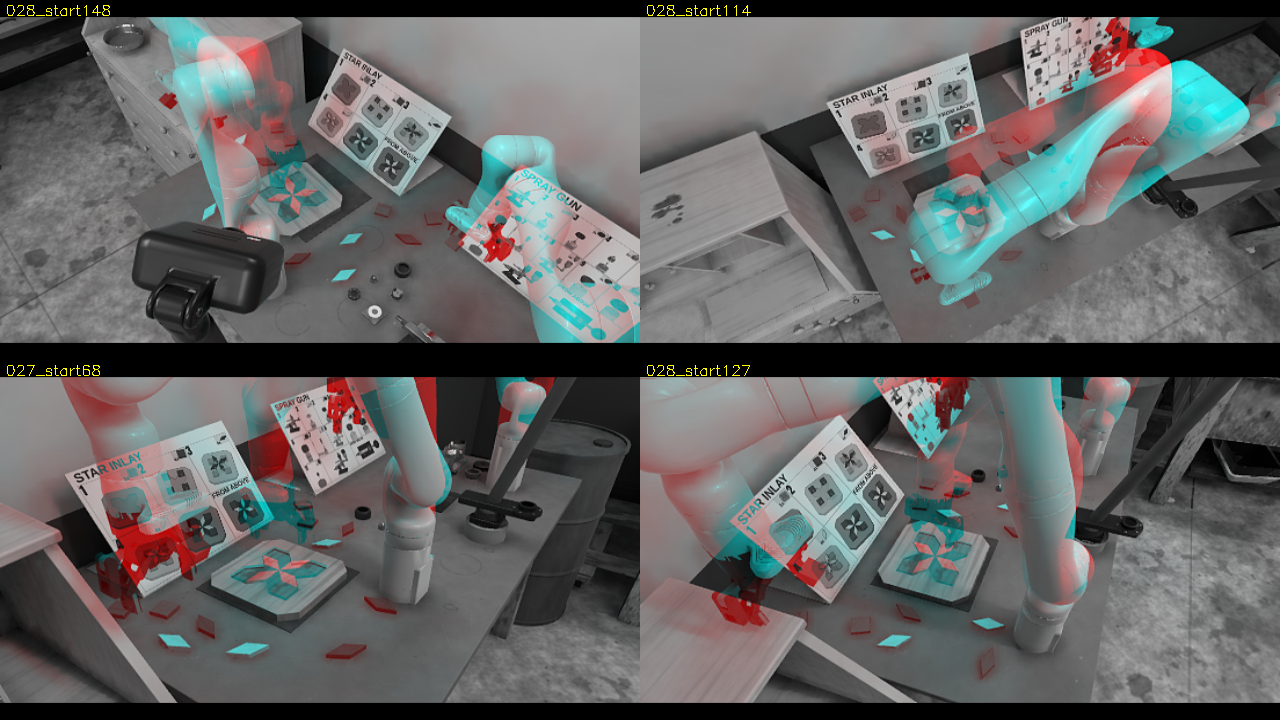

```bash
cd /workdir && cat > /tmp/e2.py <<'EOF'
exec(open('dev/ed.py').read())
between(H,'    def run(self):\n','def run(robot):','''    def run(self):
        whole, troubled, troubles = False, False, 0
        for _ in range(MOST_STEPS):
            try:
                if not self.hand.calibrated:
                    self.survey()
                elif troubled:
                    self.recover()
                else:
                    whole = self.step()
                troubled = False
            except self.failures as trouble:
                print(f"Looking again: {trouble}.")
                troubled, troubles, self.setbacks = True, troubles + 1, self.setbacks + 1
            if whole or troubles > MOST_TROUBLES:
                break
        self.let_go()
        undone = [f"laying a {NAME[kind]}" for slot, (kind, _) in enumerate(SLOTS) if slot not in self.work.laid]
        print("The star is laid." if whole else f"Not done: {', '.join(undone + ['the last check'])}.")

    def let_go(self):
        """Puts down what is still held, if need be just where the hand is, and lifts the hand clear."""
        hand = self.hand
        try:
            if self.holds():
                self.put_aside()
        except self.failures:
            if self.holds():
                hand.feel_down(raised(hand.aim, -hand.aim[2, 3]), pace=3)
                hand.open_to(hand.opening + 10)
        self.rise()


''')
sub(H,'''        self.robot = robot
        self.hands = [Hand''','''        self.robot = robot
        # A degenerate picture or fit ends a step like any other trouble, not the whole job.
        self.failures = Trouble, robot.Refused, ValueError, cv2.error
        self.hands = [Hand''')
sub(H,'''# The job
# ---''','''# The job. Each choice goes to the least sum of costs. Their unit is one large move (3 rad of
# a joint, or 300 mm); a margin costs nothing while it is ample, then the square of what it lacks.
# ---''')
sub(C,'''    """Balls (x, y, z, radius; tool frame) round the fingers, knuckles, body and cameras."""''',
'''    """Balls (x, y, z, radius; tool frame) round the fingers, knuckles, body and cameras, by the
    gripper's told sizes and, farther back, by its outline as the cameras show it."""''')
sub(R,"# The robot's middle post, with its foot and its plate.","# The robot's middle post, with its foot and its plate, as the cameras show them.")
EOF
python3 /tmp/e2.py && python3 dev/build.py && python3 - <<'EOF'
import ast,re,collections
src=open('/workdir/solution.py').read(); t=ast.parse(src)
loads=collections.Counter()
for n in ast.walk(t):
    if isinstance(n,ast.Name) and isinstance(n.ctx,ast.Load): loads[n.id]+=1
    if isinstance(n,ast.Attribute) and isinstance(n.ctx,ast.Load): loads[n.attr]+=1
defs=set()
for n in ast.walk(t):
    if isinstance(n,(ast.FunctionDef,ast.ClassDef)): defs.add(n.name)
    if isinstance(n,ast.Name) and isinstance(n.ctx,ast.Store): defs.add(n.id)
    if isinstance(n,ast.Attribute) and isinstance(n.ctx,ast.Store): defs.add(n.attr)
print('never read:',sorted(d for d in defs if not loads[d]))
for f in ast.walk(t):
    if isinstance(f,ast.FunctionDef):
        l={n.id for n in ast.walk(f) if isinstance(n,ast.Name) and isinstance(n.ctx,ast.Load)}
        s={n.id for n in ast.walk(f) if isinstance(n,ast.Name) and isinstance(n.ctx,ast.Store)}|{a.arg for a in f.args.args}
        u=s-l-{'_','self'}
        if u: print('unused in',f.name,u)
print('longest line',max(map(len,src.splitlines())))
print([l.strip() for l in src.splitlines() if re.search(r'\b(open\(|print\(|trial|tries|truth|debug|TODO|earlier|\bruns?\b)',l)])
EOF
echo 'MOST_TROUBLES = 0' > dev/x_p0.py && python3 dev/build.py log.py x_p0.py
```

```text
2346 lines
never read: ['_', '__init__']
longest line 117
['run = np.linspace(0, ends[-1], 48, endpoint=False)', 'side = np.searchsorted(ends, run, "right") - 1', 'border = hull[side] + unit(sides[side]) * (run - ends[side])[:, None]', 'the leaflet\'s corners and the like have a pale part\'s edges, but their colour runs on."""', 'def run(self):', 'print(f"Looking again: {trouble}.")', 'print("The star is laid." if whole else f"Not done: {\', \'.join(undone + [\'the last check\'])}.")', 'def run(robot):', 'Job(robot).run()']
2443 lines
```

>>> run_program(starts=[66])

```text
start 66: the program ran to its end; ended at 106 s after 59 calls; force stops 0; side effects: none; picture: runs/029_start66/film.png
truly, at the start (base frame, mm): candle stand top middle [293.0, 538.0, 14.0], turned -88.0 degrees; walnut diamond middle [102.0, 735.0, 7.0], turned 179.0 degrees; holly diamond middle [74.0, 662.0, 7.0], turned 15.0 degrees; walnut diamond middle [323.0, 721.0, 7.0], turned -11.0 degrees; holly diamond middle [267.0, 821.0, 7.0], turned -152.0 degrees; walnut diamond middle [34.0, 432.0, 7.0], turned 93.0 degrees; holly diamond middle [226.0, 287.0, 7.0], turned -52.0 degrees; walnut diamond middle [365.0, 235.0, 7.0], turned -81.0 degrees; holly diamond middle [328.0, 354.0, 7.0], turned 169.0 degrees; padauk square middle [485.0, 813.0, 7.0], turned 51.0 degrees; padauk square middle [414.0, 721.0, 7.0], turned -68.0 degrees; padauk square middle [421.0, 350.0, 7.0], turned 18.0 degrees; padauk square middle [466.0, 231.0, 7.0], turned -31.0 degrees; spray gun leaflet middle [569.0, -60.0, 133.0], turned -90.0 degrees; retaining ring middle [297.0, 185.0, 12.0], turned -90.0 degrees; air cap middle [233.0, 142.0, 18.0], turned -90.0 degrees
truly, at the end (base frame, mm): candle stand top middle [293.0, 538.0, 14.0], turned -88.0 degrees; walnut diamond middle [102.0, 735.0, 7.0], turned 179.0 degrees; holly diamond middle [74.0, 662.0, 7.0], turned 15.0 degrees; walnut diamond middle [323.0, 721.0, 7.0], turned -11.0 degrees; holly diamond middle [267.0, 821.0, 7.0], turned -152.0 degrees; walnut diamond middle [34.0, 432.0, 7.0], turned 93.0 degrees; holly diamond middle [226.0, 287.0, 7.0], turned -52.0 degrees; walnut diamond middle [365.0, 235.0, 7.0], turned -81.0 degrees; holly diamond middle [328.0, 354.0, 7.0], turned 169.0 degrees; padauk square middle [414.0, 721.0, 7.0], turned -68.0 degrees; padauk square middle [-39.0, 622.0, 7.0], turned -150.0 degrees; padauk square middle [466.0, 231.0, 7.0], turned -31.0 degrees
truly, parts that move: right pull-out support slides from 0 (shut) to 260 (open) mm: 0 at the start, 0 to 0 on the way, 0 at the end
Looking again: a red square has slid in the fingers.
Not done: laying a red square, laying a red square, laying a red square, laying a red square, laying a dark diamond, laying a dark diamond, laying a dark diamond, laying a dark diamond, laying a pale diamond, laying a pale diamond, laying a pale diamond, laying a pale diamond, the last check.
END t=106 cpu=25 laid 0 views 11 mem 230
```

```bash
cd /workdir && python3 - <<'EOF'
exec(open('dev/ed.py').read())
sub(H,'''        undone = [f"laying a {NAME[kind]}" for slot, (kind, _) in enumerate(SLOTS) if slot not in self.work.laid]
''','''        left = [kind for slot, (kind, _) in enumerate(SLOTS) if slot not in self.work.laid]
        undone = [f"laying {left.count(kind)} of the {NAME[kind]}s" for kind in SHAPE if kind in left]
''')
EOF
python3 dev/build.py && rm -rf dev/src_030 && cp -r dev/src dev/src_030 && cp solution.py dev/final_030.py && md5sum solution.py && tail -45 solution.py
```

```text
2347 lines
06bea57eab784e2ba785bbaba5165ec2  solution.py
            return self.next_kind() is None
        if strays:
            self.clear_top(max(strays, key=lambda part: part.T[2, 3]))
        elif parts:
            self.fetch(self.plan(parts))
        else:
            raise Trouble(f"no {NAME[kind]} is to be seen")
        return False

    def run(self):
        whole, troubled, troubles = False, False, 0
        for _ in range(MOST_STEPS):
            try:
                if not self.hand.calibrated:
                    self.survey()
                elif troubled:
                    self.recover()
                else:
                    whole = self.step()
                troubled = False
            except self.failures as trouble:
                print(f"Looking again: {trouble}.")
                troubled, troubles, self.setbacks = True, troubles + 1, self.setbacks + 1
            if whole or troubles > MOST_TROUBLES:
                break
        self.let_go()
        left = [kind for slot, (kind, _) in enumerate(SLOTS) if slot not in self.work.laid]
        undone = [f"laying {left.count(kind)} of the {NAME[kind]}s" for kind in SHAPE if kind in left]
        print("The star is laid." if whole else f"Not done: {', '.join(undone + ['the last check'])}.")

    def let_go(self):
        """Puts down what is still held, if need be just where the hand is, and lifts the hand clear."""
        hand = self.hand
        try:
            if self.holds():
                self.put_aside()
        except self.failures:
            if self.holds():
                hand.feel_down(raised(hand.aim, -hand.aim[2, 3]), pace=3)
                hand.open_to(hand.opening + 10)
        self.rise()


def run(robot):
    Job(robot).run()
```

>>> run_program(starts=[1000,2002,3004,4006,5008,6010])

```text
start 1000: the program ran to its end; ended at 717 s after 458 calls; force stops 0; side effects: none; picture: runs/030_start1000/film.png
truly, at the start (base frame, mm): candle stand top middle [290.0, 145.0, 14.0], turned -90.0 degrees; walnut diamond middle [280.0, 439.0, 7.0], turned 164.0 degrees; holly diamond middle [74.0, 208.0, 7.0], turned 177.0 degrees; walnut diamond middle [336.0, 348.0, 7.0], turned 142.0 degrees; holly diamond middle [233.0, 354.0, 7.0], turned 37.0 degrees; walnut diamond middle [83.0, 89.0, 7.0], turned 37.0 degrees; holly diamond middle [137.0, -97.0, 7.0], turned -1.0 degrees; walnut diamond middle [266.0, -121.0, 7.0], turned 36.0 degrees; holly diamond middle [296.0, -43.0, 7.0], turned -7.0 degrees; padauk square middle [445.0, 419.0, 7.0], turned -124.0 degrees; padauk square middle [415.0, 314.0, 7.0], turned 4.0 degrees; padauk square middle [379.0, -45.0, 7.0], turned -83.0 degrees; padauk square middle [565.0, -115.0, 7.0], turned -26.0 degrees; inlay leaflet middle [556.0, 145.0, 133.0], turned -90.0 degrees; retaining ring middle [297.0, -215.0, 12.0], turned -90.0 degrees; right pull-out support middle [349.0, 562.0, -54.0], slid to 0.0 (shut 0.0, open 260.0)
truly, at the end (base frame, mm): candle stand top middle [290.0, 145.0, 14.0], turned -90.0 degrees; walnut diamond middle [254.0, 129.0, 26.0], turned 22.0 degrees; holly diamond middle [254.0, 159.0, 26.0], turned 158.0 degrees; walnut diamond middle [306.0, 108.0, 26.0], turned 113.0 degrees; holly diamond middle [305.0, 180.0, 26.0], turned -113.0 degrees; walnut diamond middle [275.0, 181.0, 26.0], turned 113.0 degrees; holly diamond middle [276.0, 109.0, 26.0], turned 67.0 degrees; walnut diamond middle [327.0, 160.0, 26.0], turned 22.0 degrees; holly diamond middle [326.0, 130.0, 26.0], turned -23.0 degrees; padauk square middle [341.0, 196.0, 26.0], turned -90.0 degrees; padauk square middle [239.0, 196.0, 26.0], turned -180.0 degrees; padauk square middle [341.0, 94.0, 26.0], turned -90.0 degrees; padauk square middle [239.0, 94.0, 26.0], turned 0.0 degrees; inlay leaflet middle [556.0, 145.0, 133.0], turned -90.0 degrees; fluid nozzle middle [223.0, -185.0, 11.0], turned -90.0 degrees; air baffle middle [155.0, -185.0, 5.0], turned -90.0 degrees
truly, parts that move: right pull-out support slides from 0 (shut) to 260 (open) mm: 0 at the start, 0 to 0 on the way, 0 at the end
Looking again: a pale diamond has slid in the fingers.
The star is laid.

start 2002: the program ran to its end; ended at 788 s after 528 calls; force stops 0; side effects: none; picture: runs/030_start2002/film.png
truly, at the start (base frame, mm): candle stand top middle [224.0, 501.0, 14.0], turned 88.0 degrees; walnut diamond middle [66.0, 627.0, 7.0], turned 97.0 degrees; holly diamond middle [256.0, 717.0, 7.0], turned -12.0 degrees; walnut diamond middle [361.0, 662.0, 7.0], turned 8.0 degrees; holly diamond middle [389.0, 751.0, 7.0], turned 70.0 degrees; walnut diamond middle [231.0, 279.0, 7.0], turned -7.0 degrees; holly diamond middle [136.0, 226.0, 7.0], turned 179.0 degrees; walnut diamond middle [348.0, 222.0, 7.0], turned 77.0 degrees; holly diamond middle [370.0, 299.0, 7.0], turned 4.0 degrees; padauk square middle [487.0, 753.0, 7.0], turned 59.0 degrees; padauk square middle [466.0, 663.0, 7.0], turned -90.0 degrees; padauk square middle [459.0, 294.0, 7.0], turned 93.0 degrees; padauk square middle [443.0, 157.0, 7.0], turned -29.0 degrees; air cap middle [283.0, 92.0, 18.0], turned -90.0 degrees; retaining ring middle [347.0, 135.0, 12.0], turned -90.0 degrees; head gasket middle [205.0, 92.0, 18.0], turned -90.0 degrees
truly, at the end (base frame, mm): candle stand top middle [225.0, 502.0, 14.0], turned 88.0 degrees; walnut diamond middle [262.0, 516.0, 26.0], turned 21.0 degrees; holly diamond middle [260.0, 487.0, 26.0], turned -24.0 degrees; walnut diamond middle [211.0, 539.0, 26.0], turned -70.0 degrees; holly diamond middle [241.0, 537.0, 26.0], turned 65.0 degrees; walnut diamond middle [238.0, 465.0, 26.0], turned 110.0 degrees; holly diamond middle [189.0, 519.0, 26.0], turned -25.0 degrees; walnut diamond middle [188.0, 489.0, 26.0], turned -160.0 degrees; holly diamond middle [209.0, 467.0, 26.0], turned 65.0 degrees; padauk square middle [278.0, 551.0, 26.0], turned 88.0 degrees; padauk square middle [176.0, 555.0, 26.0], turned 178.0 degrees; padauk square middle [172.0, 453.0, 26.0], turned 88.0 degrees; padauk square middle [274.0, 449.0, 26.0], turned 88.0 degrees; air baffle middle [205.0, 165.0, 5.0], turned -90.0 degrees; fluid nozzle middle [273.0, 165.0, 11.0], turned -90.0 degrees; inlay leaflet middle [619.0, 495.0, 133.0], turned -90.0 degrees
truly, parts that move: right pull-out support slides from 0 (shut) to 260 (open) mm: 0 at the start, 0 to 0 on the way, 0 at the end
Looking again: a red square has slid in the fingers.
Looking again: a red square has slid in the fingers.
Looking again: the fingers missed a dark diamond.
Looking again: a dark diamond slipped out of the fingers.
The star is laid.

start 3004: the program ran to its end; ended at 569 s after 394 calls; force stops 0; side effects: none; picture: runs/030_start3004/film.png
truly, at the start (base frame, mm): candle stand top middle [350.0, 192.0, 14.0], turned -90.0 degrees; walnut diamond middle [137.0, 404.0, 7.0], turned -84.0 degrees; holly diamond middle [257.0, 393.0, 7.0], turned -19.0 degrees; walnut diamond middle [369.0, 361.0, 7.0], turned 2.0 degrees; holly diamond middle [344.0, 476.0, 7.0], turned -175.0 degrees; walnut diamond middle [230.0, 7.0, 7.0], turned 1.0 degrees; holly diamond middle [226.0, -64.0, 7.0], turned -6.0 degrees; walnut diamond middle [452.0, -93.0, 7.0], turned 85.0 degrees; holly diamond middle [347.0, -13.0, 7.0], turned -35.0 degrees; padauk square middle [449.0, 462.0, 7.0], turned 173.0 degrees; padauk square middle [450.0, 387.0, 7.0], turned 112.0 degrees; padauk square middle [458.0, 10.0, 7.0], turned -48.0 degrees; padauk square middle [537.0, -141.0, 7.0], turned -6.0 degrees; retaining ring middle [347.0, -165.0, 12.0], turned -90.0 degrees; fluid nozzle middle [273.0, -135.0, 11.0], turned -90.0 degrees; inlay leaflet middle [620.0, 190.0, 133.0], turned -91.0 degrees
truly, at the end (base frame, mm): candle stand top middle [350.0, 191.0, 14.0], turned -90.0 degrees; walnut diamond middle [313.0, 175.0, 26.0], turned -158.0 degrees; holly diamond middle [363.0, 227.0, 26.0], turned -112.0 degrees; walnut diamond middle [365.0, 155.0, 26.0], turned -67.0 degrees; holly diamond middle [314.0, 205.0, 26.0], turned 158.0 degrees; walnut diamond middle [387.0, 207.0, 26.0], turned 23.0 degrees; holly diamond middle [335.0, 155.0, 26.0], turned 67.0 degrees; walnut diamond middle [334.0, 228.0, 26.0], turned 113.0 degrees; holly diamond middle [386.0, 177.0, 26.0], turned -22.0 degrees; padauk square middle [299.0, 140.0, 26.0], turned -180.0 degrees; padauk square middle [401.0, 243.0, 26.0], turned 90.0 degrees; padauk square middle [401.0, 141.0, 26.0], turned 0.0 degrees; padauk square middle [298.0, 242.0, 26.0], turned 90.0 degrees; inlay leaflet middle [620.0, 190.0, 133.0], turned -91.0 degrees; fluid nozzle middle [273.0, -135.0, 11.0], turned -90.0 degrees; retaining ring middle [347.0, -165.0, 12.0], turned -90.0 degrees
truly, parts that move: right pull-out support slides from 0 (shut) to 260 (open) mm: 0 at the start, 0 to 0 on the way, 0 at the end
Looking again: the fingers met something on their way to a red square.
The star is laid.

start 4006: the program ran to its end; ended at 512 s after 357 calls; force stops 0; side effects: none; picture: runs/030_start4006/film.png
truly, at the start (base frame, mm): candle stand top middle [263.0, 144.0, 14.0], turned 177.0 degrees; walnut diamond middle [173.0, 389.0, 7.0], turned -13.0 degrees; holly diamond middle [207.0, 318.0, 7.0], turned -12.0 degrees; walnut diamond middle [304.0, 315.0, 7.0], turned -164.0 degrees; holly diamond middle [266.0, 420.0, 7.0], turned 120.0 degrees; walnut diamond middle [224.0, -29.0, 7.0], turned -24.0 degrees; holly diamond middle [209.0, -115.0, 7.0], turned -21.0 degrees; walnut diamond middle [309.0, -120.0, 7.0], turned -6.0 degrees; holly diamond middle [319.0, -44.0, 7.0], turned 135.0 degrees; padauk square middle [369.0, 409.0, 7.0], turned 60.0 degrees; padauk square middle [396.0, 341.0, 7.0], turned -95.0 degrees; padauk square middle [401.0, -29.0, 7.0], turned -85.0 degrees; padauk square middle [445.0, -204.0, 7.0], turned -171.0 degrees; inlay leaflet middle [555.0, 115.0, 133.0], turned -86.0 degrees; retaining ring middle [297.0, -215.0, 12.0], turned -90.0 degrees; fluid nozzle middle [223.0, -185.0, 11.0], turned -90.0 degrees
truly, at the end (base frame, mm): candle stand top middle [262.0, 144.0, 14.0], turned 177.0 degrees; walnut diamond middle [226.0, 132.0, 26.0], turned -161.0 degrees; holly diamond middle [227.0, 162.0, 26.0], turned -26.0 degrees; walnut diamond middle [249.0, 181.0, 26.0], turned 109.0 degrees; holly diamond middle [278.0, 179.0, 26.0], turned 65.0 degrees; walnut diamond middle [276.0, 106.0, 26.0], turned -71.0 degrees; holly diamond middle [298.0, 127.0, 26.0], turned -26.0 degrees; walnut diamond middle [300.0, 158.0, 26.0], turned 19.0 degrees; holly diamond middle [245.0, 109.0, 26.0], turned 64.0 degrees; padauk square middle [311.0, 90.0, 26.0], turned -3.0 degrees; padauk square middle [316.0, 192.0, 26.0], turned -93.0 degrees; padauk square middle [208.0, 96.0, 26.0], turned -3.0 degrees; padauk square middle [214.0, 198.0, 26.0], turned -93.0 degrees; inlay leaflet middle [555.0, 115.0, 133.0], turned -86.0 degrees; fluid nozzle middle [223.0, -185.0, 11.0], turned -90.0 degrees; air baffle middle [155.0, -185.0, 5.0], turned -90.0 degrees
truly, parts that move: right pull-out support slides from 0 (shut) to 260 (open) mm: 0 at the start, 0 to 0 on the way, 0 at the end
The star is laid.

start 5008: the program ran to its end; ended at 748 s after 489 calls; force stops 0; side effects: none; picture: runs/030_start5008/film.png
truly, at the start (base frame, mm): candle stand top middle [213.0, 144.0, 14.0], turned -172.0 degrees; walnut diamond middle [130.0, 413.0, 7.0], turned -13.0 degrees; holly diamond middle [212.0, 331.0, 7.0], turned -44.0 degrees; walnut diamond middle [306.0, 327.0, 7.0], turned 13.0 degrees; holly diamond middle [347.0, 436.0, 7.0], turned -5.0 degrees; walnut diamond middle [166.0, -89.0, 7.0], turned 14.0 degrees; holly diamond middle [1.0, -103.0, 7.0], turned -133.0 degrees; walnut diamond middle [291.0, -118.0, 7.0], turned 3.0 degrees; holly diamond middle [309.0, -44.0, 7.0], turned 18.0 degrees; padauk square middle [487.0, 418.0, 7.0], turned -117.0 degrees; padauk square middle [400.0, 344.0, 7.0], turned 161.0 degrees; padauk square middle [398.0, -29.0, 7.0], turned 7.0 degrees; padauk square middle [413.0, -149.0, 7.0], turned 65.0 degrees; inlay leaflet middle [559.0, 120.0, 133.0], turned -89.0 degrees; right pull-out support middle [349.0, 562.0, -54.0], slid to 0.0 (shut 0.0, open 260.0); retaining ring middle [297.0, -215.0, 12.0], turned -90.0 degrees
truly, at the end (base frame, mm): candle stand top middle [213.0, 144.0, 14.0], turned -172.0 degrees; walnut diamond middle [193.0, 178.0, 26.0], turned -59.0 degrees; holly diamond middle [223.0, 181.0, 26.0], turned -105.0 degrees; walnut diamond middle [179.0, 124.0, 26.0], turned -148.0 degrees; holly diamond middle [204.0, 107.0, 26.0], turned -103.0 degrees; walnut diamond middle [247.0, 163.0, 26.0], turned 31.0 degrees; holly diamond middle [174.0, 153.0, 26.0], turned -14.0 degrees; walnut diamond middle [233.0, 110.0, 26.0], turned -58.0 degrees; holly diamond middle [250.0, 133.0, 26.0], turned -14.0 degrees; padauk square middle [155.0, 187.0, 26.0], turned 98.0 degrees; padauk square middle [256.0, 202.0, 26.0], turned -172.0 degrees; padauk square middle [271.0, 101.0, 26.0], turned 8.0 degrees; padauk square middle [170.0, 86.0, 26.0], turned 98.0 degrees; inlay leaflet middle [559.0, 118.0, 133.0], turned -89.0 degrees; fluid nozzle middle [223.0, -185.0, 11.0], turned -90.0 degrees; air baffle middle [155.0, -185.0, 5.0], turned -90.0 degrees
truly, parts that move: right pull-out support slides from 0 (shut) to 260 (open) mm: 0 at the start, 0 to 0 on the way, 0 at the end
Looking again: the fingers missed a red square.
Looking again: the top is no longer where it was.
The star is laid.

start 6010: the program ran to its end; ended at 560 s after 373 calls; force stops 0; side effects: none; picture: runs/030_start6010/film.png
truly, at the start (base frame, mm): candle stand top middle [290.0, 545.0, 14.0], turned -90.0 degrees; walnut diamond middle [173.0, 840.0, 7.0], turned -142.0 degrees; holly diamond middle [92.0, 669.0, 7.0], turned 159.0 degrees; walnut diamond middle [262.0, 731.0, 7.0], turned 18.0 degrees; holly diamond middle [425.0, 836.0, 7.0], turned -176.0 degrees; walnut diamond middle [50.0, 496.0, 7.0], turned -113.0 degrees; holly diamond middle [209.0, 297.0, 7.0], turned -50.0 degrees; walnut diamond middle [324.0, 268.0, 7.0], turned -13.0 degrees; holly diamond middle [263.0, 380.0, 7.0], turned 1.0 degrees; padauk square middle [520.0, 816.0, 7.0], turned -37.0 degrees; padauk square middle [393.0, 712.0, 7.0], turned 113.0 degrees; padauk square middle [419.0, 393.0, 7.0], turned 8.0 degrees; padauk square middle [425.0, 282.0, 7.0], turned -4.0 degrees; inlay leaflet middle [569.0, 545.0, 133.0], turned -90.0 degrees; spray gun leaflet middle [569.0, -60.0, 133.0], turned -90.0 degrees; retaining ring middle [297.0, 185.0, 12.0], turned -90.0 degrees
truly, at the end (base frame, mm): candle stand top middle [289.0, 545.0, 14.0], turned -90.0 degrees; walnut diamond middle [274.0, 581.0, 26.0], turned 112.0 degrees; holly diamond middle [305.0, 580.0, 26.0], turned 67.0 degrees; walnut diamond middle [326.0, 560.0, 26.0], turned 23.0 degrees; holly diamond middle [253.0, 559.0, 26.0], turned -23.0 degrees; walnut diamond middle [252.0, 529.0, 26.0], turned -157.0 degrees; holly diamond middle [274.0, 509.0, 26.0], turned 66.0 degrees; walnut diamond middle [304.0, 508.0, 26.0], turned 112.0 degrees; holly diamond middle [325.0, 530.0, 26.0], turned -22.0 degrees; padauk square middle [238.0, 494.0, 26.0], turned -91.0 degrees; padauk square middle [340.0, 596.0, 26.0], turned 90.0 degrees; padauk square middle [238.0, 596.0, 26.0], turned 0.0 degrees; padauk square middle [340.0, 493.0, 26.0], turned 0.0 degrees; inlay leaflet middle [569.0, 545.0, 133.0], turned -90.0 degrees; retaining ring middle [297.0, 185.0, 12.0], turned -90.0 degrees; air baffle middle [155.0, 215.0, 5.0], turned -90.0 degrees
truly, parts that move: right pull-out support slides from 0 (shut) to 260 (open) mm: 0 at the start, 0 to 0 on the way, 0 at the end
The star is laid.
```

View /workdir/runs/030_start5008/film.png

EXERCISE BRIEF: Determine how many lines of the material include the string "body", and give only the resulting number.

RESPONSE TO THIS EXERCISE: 2